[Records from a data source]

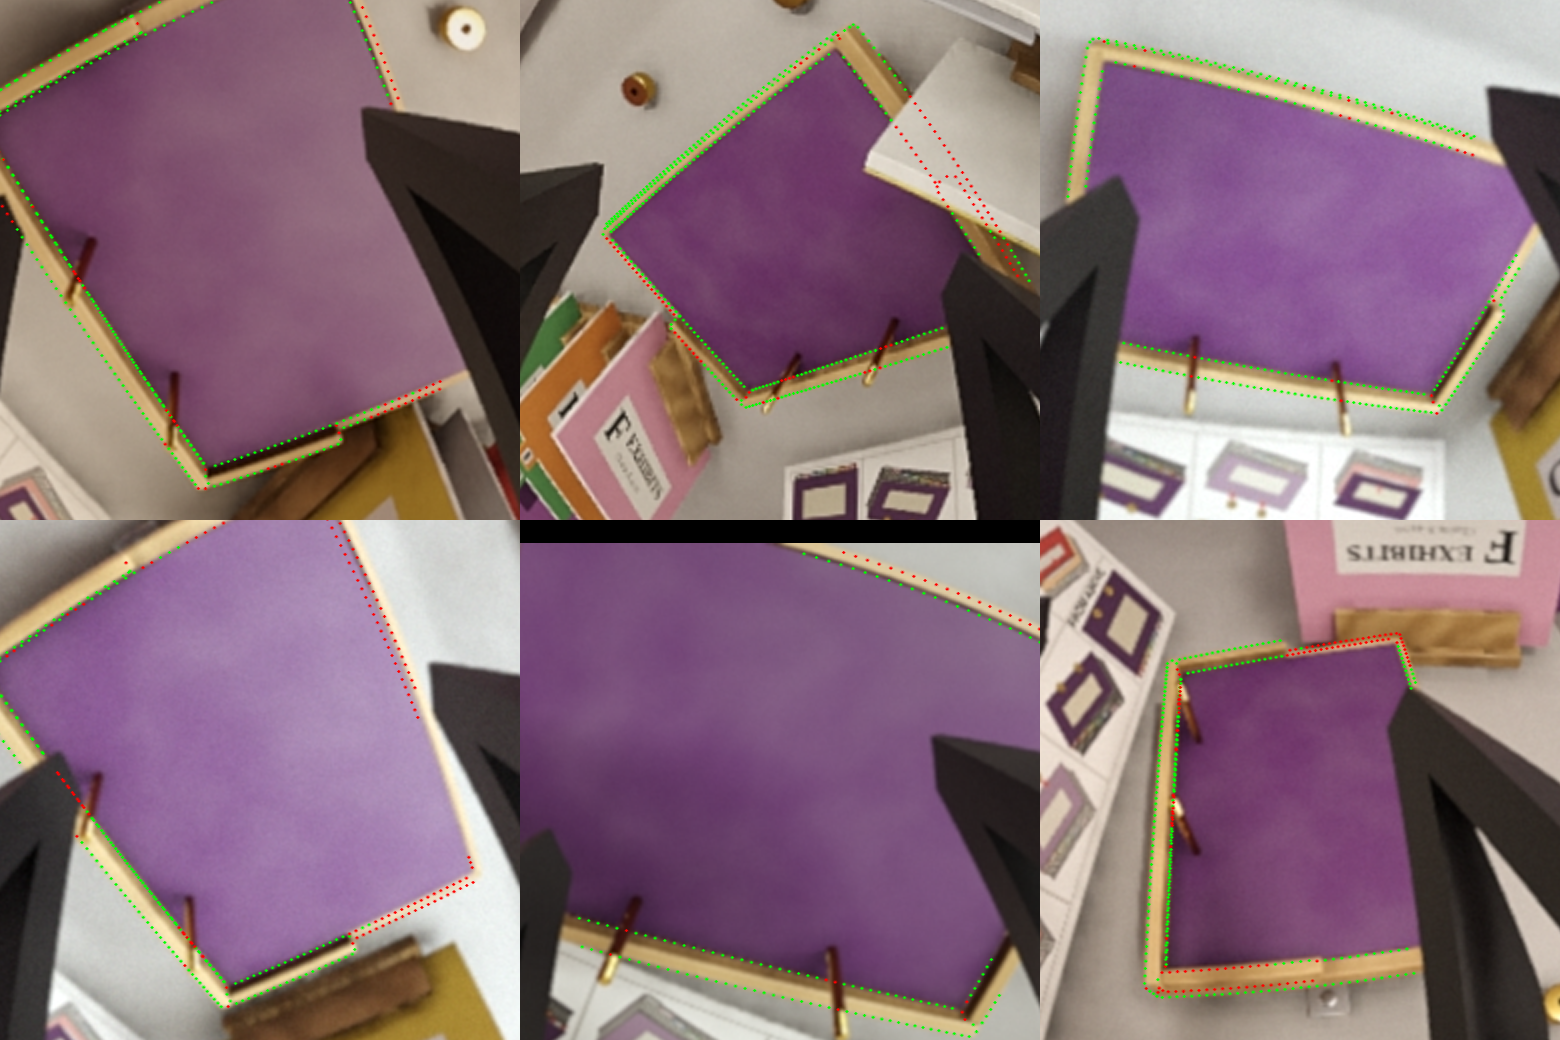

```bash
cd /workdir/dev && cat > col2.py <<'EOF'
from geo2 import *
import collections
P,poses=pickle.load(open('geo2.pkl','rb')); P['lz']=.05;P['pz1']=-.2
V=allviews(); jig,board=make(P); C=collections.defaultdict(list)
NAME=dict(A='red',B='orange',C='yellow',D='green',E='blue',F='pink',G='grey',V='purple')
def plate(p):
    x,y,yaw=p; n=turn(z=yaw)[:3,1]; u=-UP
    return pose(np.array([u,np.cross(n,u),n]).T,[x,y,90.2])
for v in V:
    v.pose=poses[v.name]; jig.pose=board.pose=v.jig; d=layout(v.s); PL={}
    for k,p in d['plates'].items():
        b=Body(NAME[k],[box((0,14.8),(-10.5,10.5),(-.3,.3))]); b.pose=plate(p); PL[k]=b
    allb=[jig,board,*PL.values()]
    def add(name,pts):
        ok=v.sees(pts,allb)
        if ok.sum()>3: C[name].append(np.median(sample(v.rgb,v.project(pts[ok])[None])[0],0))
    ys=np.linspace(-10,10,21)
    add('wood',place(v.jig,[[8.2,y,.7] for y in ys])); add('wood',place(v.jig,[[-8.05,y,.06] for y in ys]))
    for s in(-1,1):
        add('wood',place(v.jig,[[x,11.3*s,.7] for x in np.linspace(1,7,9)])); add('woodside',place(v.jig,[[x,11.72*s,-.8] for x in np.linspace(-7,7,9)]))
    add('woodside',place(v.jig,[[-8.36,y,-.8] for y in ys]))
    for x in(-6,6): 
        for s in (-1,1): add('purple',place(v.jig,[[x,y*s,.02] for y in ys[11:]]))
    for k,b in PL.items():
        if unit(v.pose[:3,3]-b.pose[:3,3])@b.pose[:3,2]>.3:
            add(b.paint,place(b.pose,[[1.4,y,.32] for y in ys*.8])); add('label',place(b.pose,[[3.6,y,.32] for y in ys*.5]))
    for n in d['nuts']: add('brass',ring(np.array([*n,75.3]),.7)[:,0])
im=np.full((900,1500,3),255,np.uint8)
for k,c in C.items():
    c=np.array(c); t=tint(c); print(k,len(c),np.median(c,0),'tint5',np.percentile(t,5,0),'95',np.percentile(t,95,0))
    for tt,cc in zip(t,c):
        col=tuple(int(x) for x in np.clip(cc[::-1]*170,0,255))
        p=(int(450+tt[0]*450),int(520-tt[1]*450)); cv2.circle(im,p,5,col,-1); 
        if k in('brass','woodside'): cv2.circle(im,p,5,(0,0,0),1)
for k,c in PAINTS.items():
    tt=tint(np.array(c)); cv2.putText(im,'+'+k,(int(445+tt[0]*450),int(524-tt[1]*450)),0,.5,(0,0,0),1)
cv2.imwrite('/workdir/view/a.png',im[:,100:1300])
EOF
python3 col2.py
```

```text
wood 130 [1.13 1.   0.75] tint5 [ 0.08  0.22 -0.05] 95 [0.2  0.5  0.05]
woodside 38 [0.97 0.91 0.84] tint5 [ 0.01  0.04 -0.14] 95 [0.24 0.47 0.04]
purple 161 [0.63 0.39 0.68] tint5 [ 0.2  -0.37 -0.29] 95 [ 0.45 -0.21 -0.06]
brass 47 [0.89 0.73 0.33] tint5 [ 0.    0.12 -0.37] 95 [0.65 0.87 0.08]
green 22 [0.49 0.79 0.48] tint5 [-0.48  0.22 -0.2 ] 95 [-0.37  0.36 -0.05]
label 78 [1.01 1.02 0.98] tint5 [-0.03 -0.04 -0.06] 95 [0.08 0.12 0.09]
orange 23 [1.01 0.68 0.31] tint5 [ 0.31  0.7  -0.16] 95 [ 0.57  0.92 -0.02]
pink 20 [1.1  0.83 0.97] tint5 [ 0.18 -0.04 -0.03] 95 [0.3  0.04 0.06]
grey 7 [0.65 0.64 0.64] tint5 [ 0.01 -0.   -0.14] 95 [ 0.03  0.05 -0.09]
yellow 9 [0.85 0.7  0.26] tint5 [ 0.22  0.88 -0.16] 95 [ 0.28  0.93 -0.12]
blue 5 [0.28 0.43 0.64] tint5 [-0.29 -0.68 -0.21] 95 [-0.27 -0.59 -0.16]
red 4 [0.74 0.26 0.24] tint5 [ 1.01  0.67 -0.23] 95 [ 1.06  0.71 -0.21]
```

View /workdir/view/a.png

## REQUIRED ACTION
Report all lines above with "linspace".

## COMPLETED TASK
    ys=np.linspace(-10,10,21)
        add('wood',place(v.jig,[[x,11.3*s,.7] for x in np.linspace(1,7,9)])); add('woodside',place(v.jig,[[x,11.72*s,-.8] for x in np.linspace(-7,7,9)]))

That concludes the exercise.